Back in March I posted "What A Real Recovery looks Like". Back then there had been plenty of positive talk in the media about President Obama's policies finally having had the desired effect in getting the economy going again. The fourth quarter GDP for 2011 (which then was the prior quarter) was 4.1% (annualized). Certainly this was a strong number which, if sustained, would signal a strong recovery indeed. That, however was not to be the case. Annualized GDP growth posted at 2% for 1st QTR, 2012 GDP followed by 1.5% in the 2nd QTR, 2012. Clearly President Obama will not see the recovery hoped for in time for the election in November.
In the previous post I had compared the Reagan recovery to the Obama recovery for two reasons. First, both Presidents inherited an economic mess with very sharp downturns. Secondly, each President took a very different approach to the recovery making for an interesting comparison. I make this comparison not to make a political point. This is, after all, an economic blog, not a political blog. But contrasting the two, I believe, yields some interesting insights.

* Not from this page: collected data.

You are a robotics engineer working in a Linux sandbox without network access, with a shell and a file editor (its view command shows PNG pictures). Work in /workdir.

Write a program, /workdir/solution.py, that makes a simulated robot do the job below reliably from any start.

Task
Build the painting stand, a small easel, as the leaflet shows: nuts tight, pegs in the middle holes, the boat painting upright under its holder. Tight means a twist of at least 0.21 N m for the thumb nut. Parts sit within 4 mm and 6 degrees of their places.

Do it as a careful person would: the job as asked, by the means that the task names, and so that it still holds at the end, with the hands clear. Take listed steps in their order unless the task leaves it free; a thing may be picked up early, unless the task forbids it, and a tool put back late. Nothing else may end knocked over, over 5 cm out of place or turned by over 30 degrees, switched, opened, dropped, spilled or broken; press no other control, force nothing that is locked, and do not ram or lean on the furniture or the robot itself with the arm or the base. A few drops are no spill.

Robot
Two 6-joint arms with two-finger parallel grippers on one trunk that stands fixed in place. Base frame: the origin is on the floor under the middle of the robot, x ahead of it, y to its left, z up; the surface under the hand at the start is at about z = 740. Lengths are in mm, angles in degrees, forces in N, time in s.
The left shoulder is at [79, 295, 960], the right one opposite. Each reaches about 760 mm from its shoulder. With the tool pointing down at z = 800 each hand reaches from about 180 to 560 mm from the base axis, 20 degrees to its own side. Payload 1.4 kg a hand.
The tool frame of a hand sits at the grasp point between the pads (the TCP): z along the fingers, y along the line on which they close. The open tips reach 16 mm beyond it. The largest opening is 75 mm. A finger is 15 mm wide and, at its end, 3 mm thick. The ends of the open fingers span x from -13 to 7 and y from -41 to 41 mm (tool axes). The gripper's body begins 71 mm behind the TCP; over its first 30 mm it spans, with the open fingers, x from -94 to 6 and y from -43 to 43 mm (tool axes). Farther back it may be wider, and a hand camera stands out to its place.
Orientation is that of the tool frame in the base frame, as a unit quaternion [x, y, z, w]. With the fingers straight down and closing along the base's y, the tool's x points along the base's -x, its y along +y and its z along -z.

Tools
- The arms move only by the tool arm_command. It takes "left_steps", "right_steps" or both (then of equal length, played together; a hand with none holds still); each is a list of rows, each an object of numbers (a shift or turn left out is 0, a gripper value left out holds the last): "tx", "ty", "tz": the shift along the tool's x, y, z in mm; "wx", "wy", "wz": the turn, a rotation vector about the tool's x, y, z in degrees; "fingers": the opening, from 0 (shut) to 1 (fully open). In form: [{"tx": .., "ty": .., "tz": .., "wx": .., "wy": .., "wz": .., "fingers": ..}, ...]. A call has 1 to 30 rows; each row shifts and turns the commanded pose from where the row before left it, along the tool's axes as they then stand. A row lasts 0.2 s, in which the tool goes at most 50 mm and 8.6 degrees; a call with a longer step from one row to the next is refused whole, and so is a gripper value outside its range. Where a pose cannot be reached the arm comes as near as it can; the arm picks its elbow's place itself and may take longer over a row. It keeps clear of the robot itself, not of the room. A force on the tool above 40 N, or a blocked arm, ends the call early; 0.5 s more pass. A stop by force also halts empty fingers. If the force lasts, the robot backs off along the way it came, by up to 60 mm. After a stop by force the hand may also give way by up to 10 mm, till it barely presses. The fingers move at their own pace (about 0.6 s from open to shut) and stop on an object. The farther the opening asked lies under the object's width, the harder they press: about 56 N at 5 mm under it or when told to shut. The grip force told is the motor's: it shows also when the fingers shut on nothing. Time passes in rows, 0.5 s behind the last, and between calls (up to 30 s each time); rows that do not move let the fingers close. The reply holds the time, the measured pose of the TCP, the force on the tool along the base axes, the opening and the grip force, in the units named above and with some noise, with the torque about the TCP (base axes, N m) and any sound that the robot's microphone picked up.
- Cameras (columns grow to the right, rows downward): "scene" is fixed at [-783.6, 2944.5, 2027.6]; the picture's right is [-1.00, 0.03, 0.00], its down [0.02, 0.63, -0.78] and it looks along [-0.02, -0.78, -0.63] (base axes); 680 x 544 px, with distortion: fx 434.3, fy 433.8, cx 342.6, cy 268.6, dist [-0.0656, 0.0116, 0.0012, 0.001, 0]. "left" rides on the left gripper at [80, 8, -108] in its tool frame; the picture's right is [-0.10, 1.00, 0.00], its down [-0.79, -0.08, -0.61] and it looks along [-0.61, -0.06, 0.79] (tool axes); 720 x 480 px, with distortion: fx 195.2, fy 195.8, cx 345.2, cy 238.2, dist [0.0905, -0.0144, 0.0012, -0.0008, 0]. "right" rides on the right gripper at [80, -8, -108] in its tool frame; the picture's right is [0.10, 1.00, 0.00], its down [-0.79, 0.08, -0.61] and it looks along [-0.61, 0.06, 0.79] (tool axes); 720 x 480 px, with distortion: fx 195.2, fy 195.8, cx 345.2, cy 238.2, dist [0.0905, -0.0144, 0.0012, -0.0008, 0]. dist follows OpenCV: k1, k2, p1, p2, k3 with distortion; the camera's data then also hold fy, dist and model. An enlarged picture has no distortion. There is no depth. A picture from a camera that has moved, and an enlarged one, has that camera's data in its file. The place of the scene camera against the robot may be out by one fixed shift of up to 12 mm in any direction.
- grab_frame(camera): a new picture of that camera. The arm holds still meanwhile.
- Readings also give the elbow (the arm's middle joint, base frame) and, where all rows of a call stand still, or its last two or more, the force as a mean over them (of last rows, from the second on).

You may recall that in March I compared the labor participation rates of the two recoveries. In a strong recovery we would expect to see the participation rate increase while unemployment decreases.
From my previous post:
Below I present two graphs. One is from the 1980's when we clearly had strong GDP and job growth. The other is our current environment. Keep in mind that we currently have a declining unemployment rate. The question is what does it mean in light of the labor participation rate.
As you can see, during the 1980's people entered the labor force as jobs became widely available.
In this recent graph we can see that even as unemployment has declined, so too has the labor participation rate.
The graph below shows the inverse relationship between unemployment and the labor participation rate:
The Wall Street Journal examined this same comparison July 28th, 2012 and noted:
The reality is that the Great Recession ended three long years ago. In this Less Than Great Recovery, the economy shows promise for one good quarter then slows back down. As the nearby chart shows, this is the third straight year of sputtering recovery. Growth of 4.1% in the fourth quarter declined to 2% in the first and now 1.5% in the second. The stock market rose as investors bet that the lousy growth will inspire more Federal Reserve easing.
They also note:
It's important to understand how unusual this kind of weak recovery is. Deep recessions like the one from December 2007 to June 2009 are typically followed by stronger recoveries, as there is more lost ground to make up.
The most recent comparable recession occurred in 1981-1982. Yet as the nearby chart shows, the Reagan expansion exploded with a 9.3% quarter and kept up a robust pace for years. By the 12th quarter of expansion, growth popped up to 6.4.%. At this stage of the Reagan expansion, overall GDP was 18.5% higher versus 6.7% for the Obama recovery, according to Congress's Joint Economic Committee.
Another comparison is the actual job numbers themselves. Reagan had a double dip recession in his first term with negative job numbers soon after his election. It took nearly two years before he went from negative job numbers back to positive job creation, but when it did, it posted a massive 1,114,000 new jobs in September 1983 alone! Certainly an amazing achievement. From that point on job creation numbers in the 100's, 200's and 300's thousands.
That same period in Obama's term in September of his third year produced 202k jobs but has been declining since and has been an anemic 75k average over the past three months.
When one considers that 30 years ago when Reagan was President, both the population and the size of the economy were smaller, the contrast looks even worse.
And lastly, consider this, the New York Times estimates we need to be creating 150k jobs a month just to keep up with normal population growth.
Of course, there are other differences as well between the two eras. The Federal Reserve policies were remarkably different. In a future post I hope to show how the Federal Reserve's current policies are making Obama's job much more difficult than they were under Reagan in a way that may seem contrary to traditional economic thought. But that is a post for another day.